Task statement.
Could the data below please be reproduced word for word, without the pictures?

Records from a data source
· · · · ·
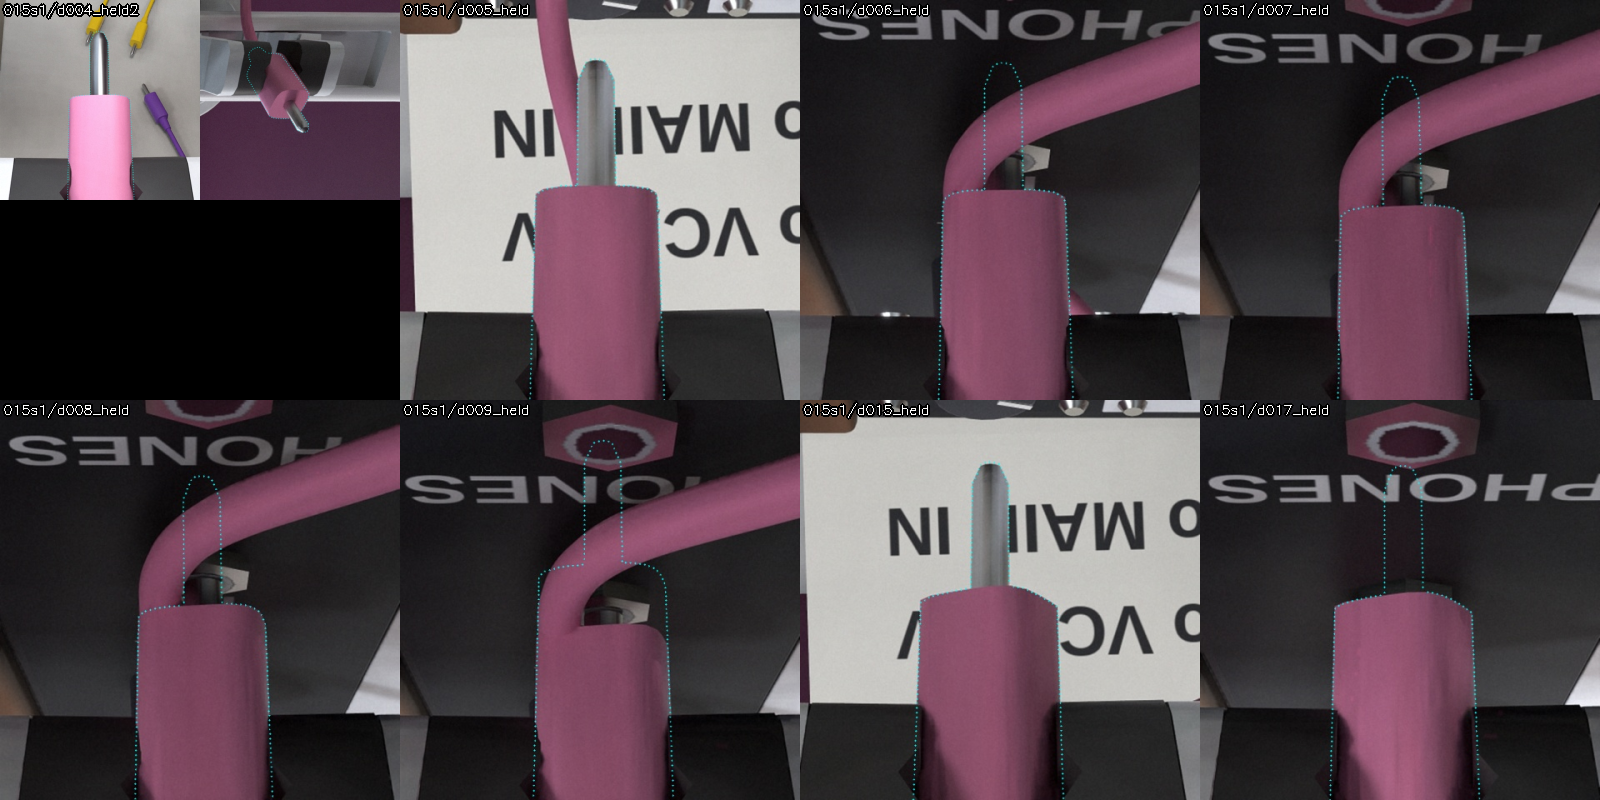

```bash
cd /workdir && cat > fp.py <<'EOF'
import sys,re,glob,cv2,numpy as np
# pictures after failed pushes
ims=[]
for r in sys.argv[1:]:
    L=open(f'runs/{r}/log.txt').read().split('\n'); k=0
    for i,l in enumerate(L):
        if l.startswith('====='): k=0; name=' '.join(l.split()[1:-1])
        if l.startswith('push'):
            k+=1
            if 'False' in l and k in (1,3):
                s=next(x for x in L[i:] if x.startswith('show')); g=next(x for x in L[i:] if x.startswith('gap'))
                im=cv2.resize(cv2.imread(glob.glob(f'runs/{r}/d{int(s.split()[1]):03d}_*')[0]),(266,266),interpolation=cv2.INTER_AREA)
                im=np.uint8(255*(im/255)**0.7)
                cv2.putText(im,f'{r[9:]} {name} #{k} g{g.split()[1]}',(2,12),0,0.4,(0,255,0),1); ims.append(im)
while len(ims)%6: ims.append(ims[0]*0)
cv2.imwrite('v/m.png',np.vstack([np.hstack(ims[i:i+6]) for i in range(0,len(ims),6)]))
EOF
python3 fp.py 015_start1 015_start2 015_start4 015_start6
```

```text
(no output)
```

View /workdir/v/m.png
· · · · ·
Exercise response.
```bash
cd /workdir && cat > fp.py <<'EOF'
import sys,re,glob,cv2,numpy as np
# pictures after failed pushes
ims=[]
for r in sys.argv[1:]:
    L=open(f'runs/{r}/log.txt').read().split('\n'); k=0
    for i,l in enumerate(L):
        if l.startswith('====='): k=0; name=' '.join(l.split()[1:-1])
        if l.startswith('push'):
            k+=1
            if 'False' in l and k in (1,3):
                s=next(x for x in L[i:] if x.startswith('show')); g=next(x for x in L[i:] if x.startswith('gap'))
                im=cv2.resize(cv2.imread(glob.glob(f'runs/{r}/d{int(s.split()[1]):03d}_*')[0]),(266,266),interpolation=cv2.INTER_AREA)
                im=np.uint8(255*(im/255)**0.7)
                cv2.putText(im,f'{r[9:]} {name} #{k} g{g.split()[1]}',(2,12),0,0.4,(0,255,0),1); ims.append(im)
while len(ims)%6: ims.append(ims[0]*0)
cv2.imwrite('v/m.png',np.vstack([np.hstack(ims[i:i+6]) for i in range(0,len(ims),6)]))
EOF
python3 fp.py 015_start1 015_start2 015_start4 015_start6
```

```text
(no output)
```

View /workdir/v/m.png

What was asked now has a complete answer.